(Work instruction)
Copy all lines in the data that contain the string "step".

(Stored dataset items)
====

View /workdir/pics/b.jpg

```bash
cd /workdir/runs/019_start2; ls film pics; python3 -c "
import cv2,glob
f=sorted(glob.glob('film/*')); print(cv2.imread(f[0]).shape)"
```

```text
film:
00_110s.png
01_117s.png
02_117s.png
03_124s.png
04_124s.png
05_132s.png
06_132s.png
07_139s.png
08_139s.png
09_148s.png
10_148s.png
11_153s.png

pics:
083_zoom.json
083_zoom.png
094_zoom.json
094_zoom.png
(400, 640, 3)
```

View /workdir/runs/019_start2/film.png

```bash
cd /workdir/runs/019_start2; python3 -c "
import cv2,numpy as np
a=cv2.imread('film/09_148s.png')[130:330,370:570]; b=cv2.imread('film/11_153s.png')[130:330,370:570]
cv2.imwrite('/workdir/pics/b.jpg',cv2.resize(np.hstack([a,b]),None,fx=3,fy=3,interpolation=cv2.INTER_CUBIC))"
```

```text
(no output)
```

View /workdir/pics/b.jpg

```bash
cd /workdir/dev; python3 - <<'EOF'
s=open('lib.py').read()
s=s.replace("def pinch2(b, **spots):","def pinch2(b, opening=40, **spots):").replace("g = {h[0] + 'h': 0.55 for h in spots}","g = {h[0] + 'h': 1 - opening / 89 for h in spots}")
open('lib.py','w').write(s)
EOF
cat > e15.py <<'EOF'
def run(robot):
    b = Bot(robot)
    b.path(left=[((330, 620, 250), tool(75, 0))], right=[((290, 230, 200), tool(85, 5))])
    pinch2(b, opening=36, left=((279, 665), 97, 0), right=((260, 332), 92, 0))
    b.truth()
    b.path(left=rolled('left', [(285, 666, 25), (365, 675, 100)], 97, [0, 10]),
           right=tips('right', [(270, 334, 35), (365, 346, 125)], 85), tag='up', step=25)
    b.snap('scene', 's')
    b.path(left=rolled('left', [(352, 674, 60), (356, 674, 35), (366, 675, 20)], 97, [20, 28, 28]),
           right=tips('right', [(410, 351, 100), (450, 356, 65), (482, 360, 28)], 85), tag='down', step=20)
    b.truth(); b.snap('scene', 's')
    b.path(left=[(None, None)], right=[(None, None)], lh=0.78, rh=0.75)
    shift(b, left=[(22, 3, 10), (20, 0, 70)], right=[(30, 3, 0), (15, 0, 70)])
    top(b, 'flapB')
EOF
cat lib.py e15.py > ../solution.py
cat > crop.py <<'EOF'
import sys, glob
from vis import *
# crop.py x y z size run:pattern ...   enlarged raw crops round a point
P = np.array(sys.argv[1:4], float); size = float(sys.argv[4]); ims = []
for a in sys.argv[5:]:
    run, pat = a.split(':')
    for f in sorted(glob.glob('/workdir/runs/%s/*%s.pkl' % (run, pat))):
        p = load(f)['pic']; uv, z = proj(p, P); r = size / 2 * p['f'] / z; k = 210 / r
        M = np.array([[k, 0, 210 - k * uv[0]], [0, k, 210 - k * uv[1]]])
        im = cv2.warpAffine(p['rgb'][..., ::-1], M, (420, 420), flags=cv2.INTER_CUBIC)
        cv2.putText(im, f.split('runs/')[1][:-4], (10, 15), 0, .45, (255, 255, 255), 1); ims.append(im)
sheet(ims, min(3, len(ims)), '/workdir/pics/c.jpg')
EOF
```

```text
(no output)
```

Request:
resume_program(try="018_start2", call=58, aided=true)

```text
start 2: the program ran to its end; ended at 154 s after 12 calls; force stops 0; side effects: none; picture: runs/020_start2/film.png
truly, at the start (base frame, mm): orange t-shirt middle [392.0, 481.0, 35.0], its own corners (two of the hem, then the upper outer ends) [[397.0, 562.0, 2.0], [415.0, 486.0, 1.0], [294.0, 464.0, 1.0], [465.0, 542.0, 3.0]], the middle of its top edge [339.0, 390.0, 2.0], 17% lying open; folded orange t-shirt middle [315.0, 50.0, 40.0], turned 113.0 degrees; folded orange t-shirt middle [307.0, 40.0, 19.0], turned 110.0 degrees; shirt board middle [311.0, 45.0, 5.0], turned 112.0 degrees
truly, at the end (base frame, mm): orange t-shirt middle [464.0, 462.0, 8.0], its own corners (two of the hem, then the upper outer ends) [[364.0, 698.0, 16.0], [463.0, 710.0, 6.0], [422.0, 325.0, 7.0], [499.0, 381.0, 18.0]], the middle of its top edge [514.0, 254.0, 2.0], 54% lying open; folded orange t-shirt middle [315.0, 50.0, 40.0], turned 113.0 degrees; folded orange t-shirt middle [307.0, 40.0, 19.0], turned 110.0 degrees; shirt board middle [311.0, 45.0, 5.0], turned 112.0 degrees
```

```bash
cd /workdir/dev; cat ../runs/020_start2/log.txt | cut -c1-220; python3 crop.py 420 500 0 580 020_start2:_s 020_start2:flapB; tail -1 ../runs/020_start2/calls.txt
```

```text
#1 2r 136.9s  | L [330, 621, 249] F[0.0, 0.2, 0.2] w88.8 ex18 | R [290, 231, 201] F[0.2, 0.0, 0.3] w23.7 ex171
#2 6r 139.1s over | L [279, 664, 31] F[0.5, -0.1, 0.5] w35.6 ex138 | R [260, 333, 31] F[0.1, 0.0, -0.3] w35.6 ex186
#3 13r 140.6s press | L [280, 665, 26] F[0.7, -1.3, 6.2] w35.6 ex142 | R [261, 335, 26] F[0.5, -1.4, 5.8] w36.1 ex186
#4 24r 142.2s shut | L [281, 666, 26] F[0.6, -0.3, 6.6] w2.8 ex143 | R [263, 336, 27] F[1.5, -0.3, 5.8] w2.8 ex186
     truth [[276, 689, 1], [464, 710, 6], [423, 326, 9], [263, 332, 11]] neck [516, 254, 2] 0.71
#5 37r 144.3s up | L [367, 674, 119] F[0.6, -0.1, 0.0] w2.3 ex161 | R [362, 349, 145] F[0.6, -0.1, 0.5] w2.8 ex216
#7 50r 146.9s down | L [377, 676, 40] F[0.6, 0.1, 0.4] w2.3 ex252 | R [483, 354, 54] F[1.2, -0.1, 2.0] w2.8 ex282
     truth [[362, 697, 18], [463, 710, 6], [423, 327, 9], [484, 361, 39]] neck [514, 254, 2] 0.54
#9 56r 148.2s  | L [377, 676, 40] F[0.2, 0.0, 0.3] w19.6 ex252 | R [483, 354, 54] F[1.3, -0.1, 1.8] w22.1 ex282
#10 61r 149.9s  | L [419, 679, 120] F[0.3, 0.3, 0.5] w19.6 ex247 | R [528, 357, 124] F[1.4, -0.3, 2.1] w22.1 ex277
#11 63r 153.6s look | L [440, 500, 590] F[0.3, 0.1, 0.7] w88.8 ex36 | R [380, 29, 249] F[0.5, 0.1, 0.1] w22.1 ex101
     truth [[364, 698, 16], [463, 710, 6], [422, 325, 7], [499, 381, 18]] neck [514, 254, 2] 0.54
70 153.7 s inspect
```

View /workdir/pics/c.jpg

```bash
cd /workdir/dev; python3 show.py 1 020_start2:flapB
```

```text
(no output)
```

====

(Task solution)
           right=tips('right', [(270, 334, 35), (365, 346, 125)], 85), tag='up', step=25)
           right=tips('right', [(410, 351, 100), (450, 356, 65), (482, 360, 28)], 85), tag='down', step=20)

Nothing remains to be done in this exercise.